Indian food, with its gorgeous colors and calliope of tastes in every single dish, has always been a mystery to me. I've enjoyed it at restaurants, both holes in the wall and white-tablecloth establishments, all around the world. But when it has come to home cooking, I've often been reduced to TastyBite pouches over rice. Not bad, but I longed for more. And fresh vegetables.
So I was delighted to take a class from Sudha at the Charlottesville Cooking School on Barracks Road before we left Virginia. We had a small class of four (the other classes I've been to there have been a dozen or so), and she taught us a few basic North Indian dishes and explained what ingredients to look for in Indian grocery stores.
We made a dry dal, paneer, rice and chipatti bread.
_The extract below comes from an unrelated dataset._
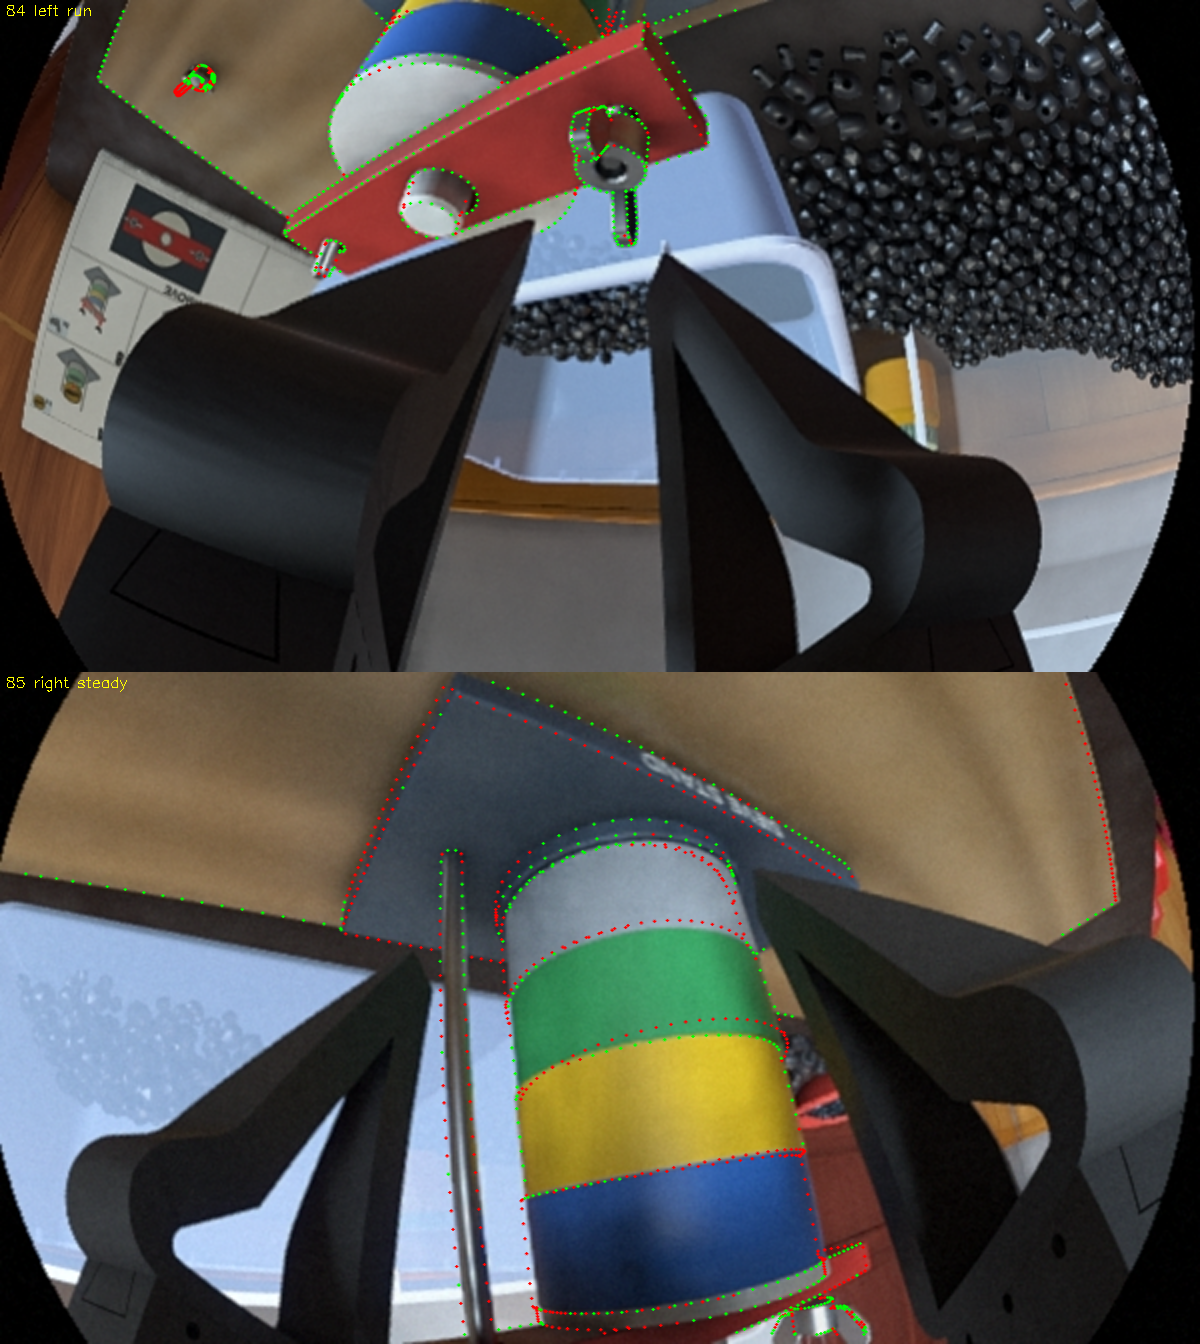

Sudha taught mostly by doing, and she chopped vegetables into the pans as she cooked, much like my grandmother did, not in tiny chef dice but in big, hearty chunks. Lest you think she was from another era, she used a MagicBullet blender for her sauces.
I wish I had the recipes to pass on, but really, recipes are not the point. Spices and technique and practice are. But I am happy I bought a spice tin like Sudha had; having all the basic spice on hand, not in a bunch of lined-up jars, so I can add a little or a pinch more as I cook, has made a change in how I cook, and not just Indian dishes, either.